La Stratégie Paris Piéton émane principalement de l'engagement des Parisiens et des Parisiennes pour les sujets relatifs à la marche et à l'usager piéton. L'édition 2015 du budget participatif2 se caractérise par un nombre important de propositions relatives à ces thématiques, regroupées sous l'étiquette « Paris aux Piétons » et dotées d'un budget de 8 millions d'euros. Cette enveloppe conséquente doit permettre de réaliser au moins une opération en faveur de la marche et du piéton dans chaque arrondissement de Paris. C'est, en définitive, cet engouement populaire qui a largement initié la volonté politique de formaliser une politique municipale en faveur de la marche et de ses usagers. Par conséquent, la Stratégie Paris Piéton repose essentiellement sur la mise en œuvre du budget participatif et réunit différentes opérations déjà réalisées ou en cours de réalisation comme « Rue en partage » (regroupant les zones de rencontre et les zones 30), « Paris Respire »3, la fermeture des berges de la Seine ou encore le réaménagement de sept grandes places parisiennes. Enfin, la signature de la Charte internationale de la marche, suite à l'adoption de la Stratégie Paris Piéton au Conseil de Paris, témoigne de l'inscription parisienne dans un réseau mondial de villes œuvrant pour ce type de développement. Dans ce contexte, un partenariat s'est progressivement instauré entre l'Agence de la Mobilité de la Ville de Paris et le Groupe Transversal de recherche Mobilités Urbaines Pédestres4 (MUP) du Labex Futurs Urbains de l'Université Paris Est (UPE). Ce dernier, créé en 2013, se saisit de la marche comme objet multidimensionnel, aborde et confronte les recherches sur les mobilités pédestres et explore de manière transdisciplinaire les pratiques de la marche en ville, notamment leurs conséquences sur la population (mobilité, bien-être) ainsi que leurs rôles dans le fonctionnement et l'évolution des espaces publics urbains. À ce titre, le GT MUP propose à la ville de Paris, et plus particulièrement à l'Agence de la Mobilité (Direction de la Voirie et des Déplacements), de collaborer sur la thématique de la marche en ville et de l'accompagner dans l'élaboration et l'application de sa Stratégie Paris Piéton. Articulant recherche et actions, trois objectifs sont formalisés : l'analyse de l'action publique, l'assistance à maîtrise d'ouvrage d'opérations de « Paris aux piétons » et l'évaluation des opérations.

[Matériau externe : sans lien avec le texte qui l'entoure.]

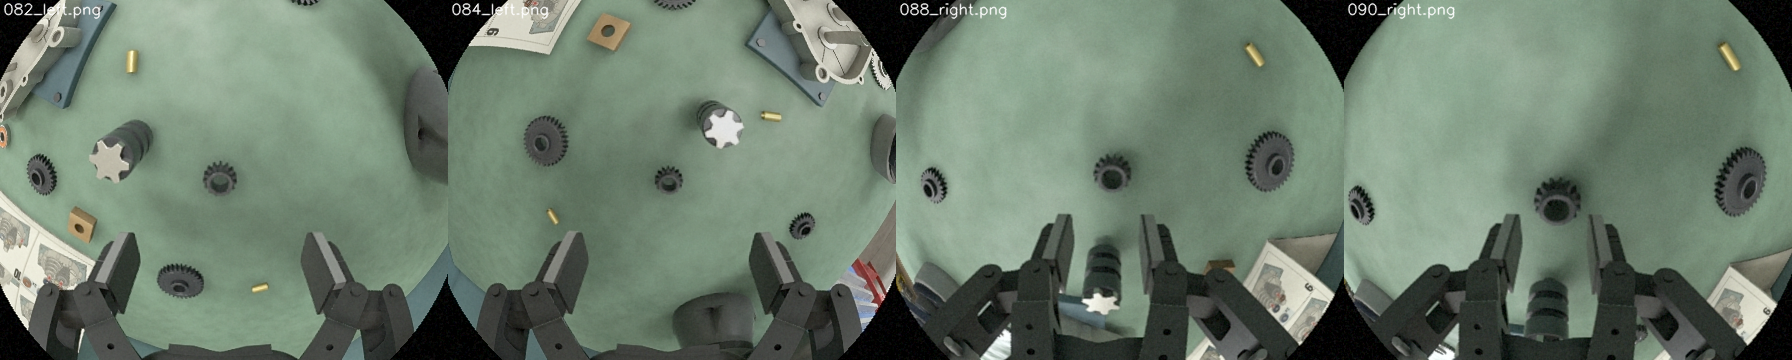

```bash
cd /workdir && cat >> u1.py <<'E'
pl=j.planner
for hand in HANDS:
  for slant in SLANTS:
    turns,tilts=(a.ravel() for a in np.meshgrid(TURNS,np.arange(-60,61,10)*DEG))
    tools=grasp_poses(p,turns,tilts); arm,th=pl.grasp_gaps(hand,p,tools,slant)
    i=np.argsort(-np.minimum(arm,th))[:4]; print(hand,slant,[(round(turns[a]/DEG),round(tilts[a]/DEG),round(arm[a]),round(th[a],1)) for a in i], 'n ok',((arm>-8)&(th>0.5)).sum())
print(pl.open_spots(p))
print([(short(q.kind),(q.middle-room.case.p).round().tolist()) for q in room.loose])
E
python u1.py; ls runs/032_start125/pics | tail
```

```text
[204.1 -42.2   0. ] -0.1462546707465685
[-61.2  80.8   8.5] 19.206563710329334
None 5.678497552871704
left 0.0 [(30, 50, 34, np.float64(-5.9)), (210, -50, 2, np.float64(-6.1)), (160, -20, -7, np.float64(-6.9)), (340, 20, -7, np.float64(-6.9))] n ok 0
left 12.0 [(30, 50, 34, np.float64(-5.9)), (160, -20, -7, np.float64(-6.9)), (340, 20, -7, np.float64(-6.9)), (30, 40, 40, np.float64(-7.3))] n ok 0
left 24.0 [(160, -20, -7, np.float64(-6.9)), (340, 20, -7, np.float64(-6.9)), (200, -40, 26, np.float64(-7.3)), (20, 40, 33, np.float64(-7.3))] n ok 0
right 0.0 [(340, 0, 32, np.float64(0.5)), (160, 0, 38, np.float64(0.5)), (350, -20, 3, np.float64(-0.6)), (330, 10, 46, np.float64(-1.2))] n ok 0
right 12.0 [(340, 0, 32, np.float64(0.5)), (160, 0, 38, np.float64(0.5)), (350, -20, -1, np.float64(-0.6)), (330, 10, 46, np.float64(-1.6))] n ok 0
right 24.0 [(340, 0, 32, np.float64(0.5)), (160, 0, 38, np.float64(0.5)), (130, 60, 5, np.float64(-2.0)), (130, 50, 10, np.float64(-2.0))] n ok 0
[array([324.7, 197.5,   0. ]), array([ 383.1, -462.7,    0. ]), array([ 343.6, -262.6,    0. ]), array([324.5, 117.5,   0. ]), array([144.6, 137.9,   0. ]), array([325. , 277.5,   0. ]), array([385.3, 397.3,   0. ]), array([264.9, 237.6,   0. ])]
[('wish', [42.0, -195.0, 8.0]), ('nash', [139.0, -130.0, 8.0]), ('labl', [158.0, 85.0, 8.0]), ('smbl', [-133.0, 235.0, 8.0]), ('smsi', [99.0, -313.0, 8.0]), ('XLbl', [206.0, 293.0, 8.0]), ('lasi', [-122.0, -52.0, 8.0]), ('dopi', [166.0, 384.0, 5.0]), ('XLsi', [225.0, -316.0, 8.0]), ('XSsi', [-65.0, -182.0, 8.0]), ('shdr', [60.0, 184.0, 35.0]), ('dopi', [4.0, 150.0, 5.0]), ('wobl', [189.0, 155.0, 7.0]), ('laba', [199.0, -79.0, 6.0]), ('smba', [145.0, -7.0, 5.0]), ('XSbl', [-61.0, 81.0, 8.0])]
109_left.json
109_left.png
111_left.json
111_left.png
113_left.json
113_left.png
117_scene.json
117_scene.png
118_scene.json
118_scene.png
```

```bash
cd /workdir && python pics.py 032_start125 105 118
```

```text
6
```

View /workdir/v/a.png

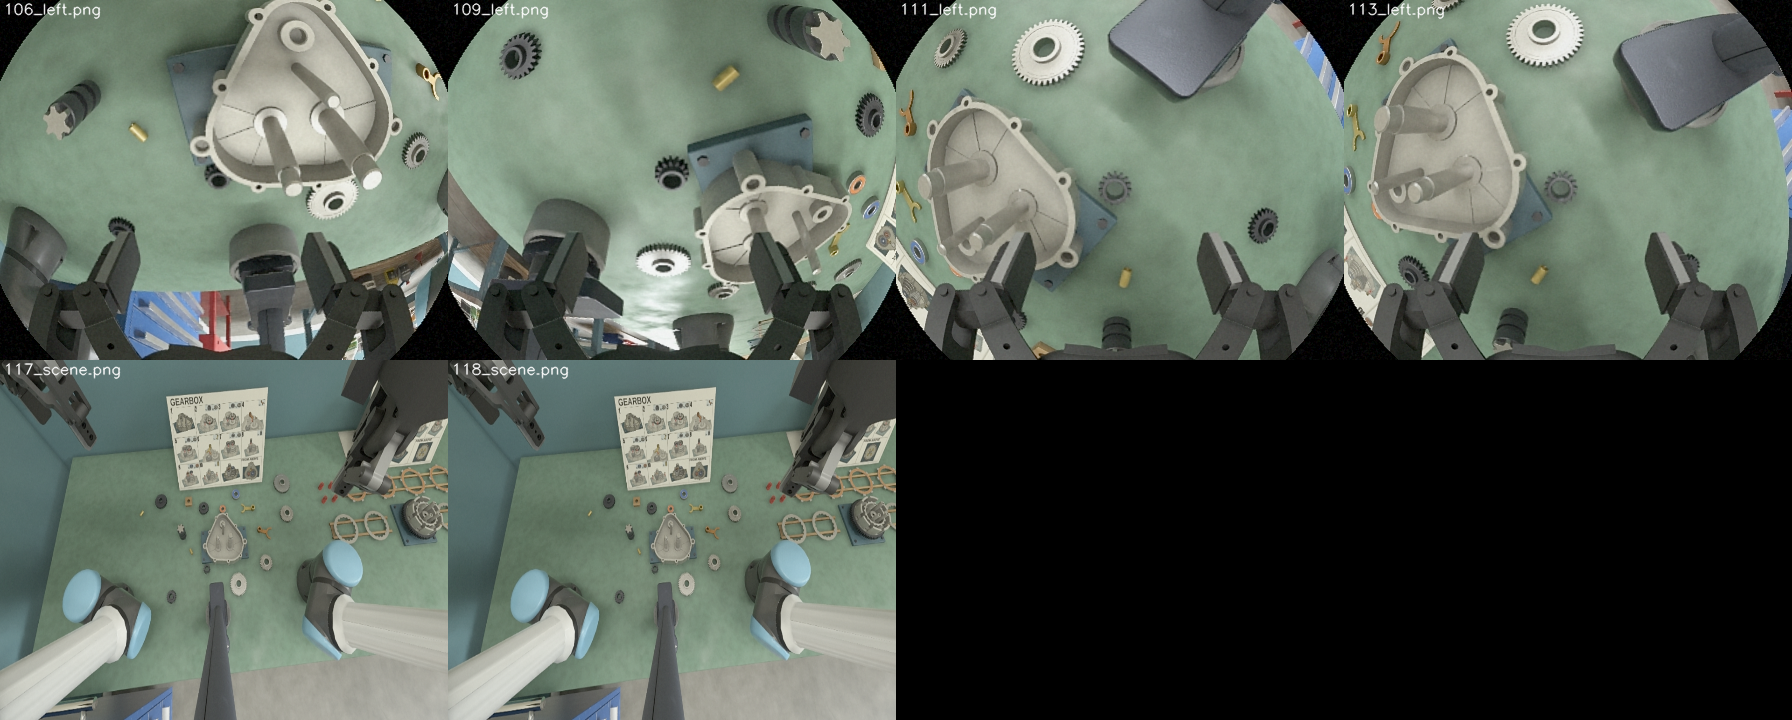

La recherche-action pour mieux appréhender la marche en ville : le cas de l'opération Quai d'Austerlitz, Paris
Si les démarches de recherche-action (Paillé, 2009) se sont développées entre chercheurs et collectivités (Dulaurans, 2012), elles privilégient davantage les axes de développement économique (Klein, 2007) que la formalisation d'enjeux stratégiques dont les retombées multiformes sont à envisager à plus long terme. Il nous faut néanmoins noter que l'articulation recherche/opérationnel se concrétise, entre autres, par l'intermédiaire des contrats doctoraux en CIFRE (Conventions Industrielles de Formation par la Recherche), à l'instar des travaux de Julie Roussel sur le confort urbain et la pratique de la marche (Roussel, 2016).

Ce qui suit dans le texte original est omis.